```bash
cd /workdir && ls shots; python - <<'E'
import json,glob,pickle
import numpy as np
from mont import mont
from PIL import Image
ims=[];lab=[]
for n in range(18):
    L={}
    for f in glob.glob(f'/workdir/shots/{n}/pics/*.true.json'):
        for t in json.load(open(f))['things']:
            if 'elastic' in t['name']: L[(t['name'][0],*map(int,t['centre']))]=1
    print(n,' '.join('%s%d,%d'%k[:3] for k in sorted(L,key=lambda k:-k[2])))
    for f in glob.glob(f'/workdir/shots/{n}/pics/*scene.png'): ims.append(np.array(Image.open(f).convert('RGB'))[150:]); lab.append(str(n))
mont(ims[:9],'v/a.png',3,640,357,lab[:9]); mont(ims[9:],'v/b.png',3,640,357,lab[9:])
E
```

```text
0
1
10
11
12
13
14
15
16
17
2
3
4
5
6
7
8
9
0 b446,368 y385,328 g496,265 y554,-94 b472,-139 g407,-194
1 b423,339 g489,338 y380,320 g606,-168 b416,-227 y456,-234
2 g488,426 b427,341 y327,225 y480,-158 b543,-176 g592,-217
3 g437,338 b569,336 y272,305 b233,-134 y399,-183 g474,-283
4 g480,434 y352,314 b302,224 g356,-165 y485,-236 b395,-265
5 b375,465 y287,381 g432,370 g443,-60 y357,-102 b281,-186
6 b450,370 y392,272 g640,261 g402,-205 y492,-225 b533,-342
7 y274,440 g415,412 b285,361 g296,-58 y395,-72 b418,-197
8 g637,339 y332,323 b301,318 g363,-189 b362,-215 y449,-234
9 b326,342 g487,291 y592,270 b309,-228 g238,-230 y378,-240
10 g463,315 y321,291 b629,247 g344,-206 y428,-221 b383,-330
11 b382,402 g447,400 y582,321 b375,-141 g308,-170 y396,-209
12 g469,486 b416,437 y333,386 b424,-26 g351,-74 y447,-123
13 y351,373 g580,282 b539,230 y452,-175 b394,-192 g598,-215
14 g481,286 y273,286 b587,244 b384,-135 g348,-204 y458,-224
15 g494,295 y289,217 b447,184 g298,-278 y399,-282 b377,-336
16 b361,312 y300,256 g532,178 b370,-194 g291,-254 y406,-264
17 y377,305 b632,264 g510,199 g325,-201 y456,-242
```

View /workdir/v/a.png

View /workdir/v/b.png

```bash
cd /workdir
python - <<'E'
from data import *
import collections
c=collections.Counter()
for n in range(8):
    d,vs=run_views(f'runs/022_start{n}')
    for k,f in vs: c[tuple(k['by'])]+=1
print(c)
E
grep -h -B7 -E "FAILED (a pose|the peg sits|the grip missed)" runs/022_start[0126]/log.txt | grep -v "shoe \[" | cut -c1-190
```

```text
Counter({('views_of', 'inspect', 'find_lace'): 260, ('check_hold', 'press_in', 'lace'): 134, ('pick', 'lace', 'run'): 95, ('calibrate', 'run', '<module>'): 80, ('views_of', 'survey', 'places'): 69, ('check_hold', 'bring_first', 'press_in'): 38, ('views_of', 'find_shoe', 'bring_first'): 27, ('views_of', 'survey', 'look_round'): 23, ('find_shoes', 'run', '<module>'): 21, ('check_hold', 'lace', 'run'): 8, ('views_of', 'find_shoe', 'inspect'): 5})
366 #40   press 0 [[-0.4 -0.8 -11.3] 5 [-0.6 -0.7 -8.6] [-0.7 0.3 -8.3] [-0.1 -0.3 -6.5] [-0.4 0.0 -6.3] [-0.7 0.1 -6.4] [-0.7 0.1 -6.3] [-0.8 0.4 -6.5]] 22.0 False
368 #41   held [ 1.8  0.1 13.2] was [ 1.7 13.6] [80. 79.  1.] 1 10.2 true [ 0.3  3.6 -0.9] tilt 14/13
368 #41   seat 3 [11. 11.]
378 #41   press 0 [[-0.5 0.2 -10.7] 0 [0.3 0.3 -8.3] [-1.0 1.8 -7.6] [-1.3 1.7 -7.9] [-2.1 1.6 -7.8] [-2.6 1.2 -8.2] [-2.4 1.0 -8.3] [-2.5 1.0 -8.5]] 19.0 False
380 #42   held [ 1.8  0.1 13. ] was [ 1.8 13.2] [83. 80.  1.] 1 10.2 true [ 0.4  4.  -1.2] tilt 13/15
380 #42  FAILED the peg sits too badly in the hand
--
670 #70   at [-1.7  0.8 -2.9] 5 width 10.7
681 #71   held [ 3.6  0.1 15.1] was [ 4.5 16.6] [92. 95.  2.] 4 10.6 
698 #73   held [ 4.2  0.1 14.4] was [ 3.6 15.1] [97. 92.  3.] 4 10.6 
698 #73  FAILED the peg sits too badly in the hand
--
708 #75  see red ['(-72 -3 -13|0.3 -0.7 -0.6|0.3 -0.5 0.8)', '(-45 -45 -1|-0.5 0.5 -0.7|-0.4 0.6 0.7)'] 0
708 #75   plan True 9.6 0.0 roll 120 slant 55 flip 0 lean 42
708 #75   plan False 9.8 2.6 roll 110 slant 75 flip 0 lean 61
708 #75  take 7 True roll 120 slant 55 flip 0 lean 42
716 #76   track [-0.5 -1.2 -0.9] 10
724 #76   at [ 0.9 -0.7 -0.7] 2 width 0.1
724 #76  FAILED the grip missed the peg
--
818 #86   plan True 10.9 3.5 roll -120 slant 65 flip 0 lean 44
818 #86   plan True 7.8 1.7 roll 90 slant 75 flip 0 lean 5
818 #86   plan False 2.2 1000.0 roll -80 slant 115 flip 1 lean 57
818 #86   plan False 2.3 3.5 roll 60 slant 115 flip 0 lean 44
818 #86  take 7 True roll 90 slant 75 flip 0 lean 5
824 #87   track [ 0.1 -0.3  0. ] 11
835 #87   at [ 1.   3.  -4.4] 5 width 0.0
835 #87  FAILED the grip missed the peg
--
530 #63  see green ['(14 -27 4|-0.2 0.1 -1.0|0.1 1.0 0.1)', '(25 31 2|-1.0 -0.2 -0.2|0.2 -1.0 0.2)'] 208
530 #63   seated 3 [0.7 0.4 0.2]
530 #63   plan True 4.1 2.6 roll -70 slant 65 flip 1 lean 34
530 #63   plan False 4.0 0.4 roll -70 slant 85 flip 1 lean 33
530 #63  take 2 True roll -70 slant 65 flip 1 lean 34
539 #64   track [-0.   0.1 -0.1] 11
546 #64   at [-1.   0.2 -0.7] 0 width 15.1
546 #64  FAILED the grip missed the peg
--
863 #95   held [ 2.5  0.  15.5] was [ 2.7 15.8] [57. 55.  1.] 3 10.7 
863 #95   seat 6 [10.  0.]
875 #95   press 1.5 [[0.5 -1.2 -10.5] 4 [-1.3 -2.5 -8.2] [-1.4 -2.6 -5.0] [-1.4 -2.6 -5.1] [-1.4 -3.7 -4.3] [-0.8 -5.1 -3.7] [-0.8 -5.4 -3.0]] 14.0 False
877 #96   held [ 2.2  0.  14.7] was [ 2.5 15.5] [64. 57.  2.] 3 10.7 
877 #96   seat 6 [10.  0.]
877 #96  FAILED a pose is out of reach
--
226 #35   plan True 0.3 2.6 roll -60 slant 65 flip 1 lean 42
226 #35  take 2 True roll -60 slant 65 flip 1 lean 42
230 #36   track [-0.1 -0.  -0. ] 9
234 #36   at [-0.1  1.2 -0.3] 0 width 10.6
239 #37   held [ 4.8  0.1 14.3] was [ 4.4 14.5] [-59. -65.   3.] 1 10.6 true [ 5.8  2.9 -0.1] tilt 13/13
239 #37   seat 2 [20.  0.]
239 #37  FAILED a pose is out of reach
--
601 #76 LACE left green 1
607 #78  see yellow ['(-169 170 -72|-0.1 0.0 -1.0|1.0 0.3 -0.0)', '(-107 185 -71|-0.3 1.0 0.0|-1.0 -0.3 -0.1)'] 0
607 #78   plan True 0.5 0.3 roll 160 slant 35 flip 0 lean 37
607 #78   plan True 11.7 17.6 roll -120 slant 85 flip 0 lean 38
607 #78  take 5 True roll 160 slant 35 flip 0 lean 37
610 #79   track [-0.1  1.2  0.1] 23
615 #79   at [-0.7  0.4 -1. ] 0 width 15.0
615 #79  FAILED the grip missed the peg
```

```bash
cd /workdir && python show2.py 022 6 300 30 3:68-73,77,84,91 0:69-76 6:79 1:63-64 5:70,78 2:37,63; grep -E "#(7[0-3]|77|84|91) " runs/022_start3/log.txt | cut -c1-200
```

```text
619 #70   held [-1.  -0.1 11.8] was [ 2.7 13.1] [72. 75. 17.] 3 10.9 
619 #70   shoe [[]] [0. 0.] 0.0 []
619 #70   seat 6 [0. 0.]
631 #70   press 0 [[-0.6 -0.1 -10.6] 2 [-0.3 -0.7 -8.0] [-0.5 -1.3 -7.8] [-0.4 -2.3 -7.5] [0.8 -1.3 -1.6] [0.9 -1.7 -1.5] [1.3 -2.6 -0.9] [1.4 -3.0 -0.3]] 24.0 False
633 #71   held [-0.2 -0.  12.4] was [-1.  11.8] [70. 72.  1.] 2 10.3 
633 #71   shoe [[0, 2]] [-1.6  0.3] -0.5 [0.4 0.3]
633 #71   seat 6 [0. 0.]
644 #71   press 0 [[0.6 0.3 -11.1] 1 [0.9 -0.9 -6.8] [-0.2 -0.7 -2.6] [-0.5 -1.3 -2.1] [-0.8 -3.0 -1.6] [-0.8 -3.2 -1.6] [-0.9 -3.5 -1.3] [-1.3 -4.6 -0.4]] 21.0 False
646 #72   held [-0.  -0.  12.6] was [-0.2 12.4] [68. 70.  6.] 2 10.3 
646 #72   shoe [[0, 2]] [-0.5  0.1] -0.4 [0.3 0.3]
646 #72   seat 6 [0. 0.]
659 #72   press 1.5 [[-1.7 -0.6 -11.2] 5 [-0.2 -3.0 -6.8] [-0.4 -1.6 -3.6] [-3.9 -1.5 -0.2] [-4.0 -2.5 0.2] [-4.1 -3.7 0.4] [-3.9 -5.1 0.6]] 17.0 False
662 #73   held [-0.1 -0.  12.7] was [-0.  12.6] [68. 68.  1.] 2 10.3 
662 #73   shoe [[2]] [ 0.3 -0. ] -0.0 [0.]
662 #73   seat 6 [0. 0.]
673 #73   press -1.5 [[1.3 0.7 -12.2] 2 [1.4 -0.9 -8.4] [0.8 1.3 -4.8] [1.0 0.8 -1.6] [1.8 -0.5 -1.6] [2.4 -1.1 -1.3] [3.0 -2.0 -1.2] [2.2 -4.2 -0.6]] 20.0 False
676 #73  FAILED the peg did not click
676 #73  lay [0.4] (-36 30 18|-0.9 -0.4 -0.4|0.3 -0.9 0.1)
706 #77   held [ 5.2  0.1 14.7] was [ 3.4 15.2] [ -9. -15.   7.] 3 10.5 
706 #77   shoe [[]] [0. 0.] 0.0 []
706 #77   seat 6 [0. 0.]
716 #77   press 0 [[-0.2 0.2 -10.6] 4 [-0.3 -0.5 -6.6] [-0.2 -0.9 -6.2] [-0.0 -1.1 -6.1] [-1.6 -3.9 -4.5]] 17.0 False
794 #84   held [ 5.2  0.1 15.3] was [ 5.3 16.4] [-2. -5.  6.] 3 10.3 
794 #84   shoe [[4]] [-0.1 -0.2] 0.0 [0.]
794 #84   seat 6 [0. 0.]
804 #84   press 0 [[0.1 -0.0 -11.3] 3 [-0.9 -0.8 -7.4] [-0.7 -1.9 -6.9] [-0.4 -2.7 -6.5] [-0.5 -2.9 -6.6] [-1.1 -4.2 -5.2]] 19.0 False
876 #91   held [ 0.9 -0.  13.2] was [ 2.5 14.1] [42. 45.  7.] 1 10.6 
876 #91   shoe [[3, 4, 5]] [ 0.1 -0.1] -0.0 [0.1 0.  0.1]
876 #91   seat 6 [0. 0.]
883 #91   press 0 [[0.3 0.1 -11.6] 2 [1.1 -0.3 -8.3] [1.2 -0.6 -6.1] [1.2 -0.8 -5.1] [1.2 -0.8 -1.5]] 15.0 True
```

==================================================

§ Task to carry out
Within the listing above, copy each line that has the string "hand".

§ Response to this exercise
380 #42  FAILED the peg sits too badly in the hand
698 #73  FAILED the peg sits too badly in the hand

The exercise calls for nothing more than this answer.